« Les enfants de la Volga », Gouzel Iakhina

Cette rentrée littéraire nous permet de continuer notre exploration de la littérature russe avec ce roman, consacré aux Allemands de la Volga. Invitées au 18ème siècle par la tsarine Catherine II de Russie à venir s’installer sur les rives du fleuve pour cultiver ses terres, ils ont conservé leur langue et leur culture jusqu’au milieu du 20ème siècle, entre pression pour leur assimilation, méfiance et tentation de l’exil. 


Dans le petit village de Gnadenthal, Jakob Bach est instituteur auprès des Allemands de la Volga. Un jour, il est invité à enseigner l’allemand à Klara, une jeune fille vivant dans une ferme isolée de l’autre côté du fleuve. Tombés amoureux, ils vont s’installer dans la ferme et y vivre, au fil des saisons, en autarcie. À la suite d’un viol commis par des hommes de passage, Klara tombe enceinte et met au monde une petite fille, Anntche avant de mourir en couches. Dévasté, Bach décide alors de se couper du monde, ayant déjà renoncé à la parole, pour se consacrer exclusivement à Anntche. Son seul lien avec son village natal sont les contes qu’il écrit pour les autorités communistes afin de pouvoir obtenir le lait nécessaire à sa fille. Mais bientôt, ces contes, qui reprennent le folklore local, commencent à s’incarner dans la réalité, pour le meilleur et pour le pire. Et alors que la situation locale évolue, Anntche grandit et sa curiosité rend l’isolement à la ferme de plus en plus précaire. 

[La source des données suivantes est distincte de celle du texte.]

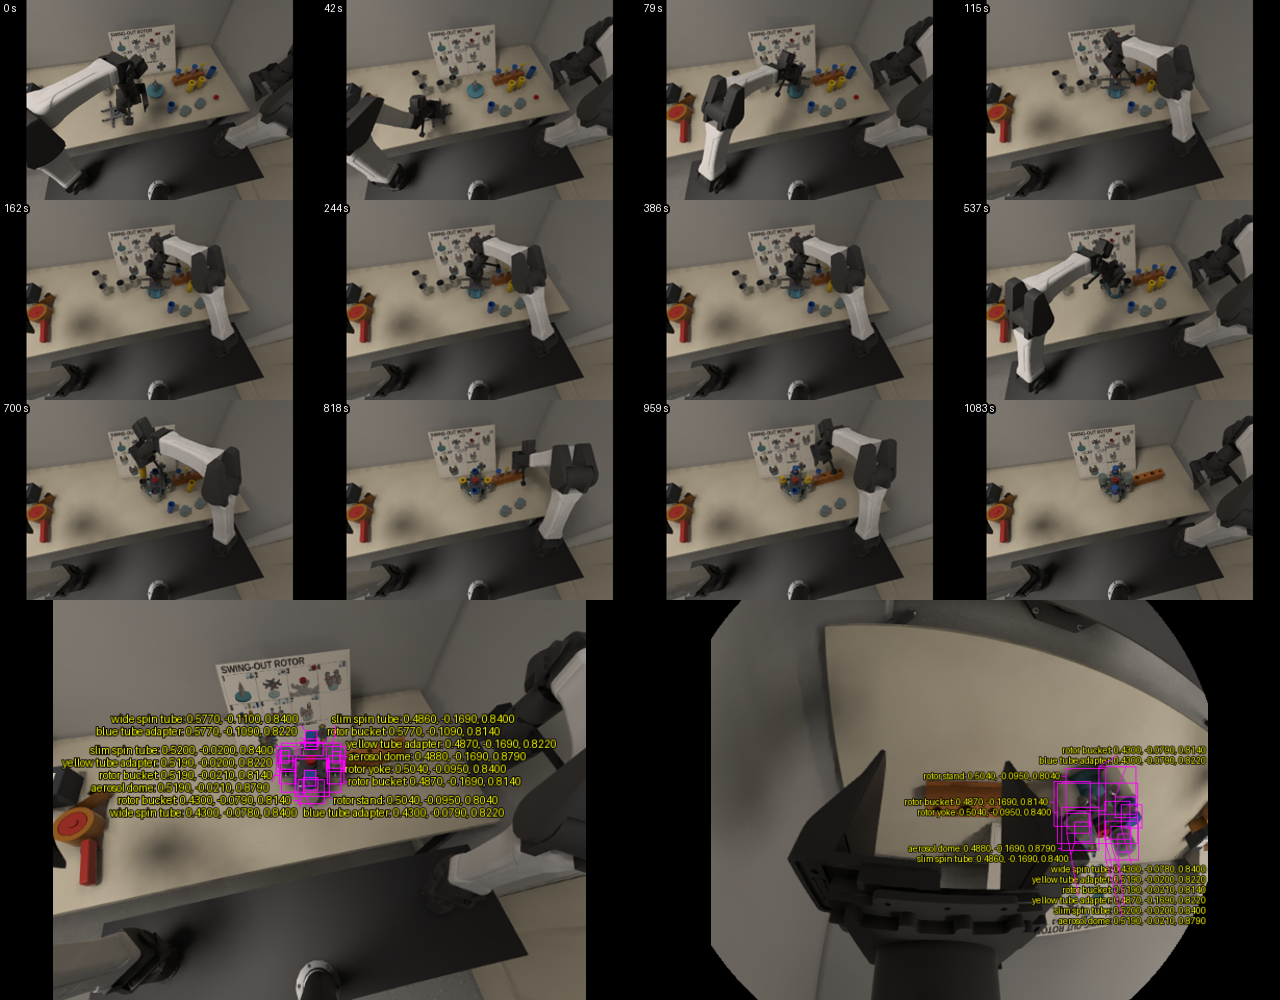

« Les enfants de la Volga » est un roman réellement foisonnant. Il entremêle roman, poésie et merveilleux du conte dans le cadre historique méconnu des Allemands de la Volga et de leur intégration à la Russie communiste. S’il peut dérouter dans ses premières pages, il parvient néanmoins à emporter le lecteur dans cette communauté si particulière, prise en étau entre Allemagne et Russie à une époque charnière du 20ème siècle. Le roman est porté par la plume magnifique de Gouzel Iakhina dont les évocations pleines de poésie de la nature et de ses évolutions au fil des saisons nous transportent aux côtés de Bach, Klara et Anntche. Un univers d’autant plus contemplatif et évocateur qu’il est marqué par le silence des personnages. L’autrice parvient à créer une atmosphère particulière à son livre, un peu dans la veine des contes que Bach va être amené à écrire, entre réel et merveilleux. Ainsi les habitants de Gnadenthal apparaissent tellement typés qu’ils pourraient constituer des personnages de contes. Celui de Bach n’est pas en reste, en ermite muet capable de se perdre dans des errances et divagations non dépourvues d’une dimension fantastique. Et le passage de la colonie sous le giron communiste et sa doxa si particulière et tournant le dos au passé ne va pas arranger les choses. À tel point que le lecteur n’en est pratiquement pas surpris quand les contes de Bach commencent à s’incarner dans la réalité. Une réalité bien sûr marquée du sceau de la propagande communiste, avec ses récoltes merveilleuses et sa prospérité merveilleuse, dignes d’un conte de fée, qui cache en fait la famine et la misère entrainées par les réquisitions, la collectivisation et les purges staliniennes.

« Les enfants de la Volga », Gouzel Iakhina, Noir sur Blanc, 512 pages.